The business should make a direct impact. It’s not about a detergent using less water. It’s not about creating the next big lipstick brand and employing a few hundred people to make it. That’s not how we’re defining ‘social good’.

The direct impact of the business has to be felt in society. It could be a water filtration unit at less than Rs 100, which filters out and cleans both soluble and insoluble impurities. It could be a financial product for a needy segment of people that has some kind of insurance built in, wherein the borrower is protected if he can’t pay back a loan (for genuine reasons).

We are looking for future entrepreneurs, not dreamers – there’s a difference. Entrepreneurs dream with a plan. We will look for the clarity of their ideas and whether it makes business sense. And we won’t be evaluating them alone; that’s where the experts come in.

What are the challenges you foresee in this?

We decided to do this four months back. We waited till we were sure of the process, and postponed this from the targeted launch date of 1 October. Praveen (Kenneth) has been the guiding light on this. And this is a Law & Kenneth initiative and all of us are fully committed to seeing this happen. Having said that, our bandwidth is the only challenge. We will split forces; we hope to spend a lot of time on The Creative Project. We have consciously brought in professionals to run the advertising business; of course we will be involved with that too, but it gives us a little more bandwidth. We are hoping to identify four to five sustainable business ideas to incubate and take forward.

How will this be promoted, to invite ideas?

We’ll be doing a massive twitter campaign. We’ve linked up with the IIM and IIT alumini too. LinkedIn is also backing this in a big way and we should see that kicking off post Diwali. The initial response has been phenomenal. We have double digit responses already and we haven’t done much yet. We want to wait for 21 days to see the response.

The Create Project is not a one-off. We’re gauging the response now; we may revisit with another wave in the next six months. The proof of the pudding is in making it work and showing it to the world. We expect to see seminars and events where we can showcase what we have been up to. The quicker we are able to incubate one or two business ideas and talk about them, the better it will be for the Project.

We have a request to get the communication online going in Indian languages. So we’ll be launching in six languages shortly.

With such handpicked ideas, you must also be craving to build brands for these as businesses?

Our intent is not to hunt for profits with these ideas. We are not using this to become the advertising agency to these businesses. But yes, where we can add value, we definitely will.

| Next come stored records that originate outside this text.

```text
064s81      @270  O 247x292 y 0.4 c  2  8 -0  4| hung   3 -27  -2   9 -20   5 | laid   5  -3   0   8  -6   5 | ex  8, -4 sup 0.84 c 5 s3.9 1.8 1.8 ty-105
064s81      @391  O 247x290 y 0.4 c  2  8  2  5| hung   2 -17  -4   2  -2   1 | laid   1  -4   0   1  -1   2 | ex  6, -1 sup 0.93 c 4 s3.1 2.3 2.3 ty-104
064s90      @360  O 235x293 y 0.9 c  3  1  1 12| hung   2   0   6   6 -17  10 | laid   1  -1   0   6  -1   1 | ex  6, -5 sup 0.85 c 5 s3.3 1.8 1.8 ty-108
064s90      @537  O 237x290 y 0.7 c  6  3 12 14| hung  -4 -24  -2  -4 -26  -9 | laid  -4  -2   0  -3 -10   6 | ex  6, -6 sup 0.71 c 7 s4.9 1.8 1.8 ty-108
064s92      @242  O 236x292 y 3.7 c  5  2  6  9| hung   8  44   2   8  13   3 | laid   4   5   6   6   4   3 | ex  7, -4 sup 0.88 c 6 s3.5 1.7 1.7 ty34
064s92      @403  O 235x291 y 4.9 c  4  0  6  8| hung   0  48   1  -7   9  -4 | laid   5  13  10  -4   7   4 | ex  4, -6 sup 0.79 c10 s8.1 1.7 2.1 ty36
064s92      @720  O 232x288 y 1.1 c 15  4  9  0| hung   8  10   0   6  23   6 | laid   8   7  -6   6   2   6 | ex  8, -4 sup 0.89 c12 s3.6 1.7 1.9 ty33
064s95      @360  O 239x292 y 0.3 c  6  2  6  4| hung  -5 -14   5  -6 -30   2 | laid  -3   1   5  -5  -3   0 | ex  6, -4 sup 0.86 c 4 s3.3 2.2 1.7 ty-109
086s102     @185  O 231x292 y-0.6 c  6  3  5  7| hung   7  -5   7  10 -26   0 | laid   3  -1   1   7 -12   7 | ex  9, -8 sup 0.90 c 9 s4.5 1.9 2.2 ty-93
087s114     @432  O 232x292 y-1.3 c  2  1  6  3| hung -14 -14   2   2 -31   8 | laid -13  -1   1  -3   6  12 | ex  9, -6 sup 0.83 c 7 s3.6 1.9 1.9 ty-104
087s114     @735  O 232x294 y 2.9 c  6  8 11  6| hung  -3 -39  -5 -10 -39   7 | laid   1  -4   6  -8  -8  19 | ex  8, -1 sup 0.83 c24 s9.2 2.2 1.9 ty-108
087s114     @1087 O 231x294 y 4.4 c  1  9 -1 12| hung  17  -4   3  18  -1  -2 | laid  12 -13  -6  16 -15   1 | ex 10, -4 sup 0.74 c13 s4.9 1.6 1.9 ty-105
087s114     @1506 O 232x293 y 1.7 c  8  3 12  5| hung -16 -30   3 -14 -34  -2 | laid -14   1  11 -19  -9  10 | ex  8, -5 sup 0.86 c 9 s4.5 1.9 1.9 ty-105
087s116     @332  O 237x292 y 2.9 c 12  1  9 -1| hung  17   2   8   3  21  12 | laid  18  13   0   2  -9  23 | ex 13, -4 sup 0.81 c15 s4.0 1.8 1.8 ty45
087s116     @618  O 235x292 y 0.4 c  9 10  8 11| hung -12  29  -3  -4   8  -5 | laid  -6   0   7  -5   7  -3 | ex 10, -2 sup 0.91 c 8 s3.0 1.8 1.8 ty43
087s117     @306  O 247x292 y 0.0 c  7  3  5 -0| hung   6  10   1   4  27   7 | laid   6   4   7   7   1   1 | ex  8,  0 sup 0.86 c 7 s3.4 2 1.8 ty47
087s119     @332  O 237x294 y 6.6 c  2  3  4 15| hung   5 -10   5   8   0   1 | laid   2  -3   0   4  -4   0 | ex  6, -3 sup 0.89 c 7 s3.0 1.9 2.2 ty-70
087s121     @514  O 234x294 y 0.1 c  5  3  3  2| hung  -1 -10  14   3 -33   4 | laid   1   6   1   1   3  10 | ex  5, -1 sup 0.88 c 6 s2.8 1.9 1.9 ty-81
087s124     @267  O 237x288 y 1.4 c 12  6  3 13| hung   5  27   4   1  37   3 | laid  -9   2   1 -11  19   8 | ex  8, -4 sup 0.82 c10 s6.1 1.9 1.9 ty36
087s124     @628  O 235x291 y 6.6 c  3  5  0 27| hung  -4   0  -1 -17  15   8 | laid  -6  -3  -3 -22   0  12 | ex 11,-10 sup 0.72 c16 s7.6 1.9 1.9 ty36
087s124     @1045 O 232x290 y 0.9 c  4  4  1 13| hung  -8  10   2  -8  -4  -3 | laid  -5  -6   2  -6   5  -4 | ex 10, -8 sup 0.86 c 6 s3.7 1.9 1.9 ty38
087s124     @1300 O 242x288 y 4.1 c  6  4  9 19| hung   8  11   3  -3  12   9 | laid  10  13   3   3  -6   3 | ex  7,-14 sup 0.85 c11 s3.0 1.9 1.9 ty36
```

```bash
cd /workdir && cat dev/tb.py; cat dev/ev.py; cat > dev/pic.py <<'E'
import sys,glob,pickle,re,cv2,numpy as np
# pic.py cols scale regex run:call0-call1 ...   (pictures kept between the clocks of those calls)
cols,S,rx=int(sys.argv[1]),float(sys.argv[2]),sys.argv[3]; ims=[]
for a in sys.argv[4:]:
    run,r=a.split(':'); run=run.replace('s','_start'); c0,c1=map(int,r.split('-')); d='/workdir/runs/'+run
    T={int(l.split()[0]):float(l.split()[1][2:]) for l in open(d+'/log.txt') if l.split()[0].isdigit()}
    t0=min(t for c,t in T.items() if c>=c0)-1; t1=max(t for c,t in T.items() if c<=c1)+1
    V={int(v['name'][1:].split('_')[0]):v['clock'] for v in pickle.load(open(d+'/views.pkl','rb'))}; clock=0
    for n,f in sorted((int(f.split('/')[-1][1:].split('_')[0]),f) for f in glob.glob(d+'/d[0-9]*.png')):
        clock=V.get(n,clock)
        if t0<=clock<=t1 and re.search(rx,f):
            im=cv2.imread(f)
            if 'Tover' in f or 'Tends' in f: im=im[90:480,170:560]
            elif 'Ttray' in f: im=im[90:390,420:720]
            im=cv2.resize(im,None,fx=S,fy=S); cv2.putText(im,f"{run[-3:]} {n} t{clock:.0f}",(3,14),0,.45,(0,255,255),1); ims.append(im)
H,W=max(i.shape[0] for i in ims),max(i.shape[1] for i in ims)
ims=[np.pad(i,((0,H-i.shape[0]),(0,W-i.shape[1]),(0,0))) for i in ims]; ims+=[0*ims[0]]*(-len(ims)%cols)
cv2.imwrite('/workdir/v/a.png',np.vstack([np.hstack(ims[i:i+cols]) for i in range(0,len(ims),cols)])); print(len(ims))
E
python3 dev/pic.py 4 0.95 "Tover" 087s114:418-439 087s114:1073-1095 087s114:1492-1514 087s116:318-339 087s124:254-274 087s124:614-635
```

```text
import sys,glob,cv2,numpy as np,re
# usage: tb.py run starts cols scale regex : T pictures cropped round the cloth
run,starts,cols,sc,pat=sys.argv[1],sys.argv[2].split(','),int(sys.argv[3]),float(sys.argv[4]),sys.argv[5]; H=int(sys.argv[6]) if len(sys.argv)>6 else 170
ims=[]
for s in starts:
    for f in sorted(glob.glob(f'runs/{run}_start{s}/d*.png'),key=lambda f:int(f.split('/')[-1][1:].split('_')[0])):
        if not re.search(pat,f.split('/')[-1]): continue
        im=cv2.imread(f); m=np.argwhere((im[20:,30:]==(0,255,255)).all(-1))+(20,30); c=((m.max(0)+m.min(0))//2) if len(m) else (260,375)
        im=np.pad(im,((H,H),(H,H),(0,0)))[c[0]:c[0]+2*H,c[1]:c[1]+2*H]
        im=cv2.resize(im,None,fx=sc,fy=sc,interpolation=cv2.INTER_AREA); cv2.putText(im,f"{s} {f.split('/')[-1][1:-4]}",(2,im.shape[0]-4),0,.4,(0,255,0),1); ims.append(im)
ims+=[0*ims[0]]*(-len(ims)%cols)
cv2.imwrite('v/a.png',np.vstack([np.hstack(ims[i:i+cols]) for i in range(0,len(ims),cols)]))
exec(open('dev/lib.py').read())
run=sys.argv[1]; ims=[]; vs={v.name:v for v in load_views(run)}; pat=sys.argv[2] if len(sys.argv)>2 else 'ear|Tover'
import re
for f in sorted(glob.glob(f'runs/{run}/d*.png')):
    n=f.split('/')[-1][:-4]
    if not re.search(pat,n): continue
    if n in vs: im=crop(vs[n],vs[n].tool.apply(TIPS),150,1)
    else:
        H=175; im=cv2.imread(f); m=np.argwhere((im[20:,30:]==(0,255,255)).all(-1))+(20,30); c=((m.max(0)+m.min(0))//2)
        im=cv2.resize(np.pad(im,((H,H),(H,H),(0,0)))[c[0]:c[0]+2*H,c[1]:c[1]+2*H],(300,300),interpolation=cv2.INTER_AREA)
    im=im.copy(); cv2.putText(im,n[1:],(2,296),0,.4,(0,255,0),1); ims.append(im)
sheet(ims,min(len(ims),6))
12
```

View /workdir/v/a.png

We are an independent and we handle a lot of entrepreneur-driven companies. Many a time, when potential clients see our client list, they show us tremendous respect. One such brand built by Law & Kenneth with the client is Kent water purifier. The business started with the entrepreneur’s family falling ill one after the other, affected by jaundice. He discovered the reason when he went up to his water tank on the terrace. The rest is history and we are proud to have been part of the story of brands like Kent.

The idea is to do justice to the idea, serve the entrepreneur, and not ride the wave with him. There is enough business in the agency to support the 300 people on board and their families. We’re not greedy; we’re not after imported yachts.

What else is on at Law & Kenneth, as you turn 10?

Three or four years ago, we reached a stage where we decided that the only way to grow is by impacting brands in a big way - in the market. We realised that we needed to bring about difference to the business.

This year, the stated objective has been to improve the creative product, and by that I don’t just mean from a jury perspective.

We made announcements on senior hires recently on the servicing end. By the end of this month, we will have one senior creative on board, and one more by mid-December.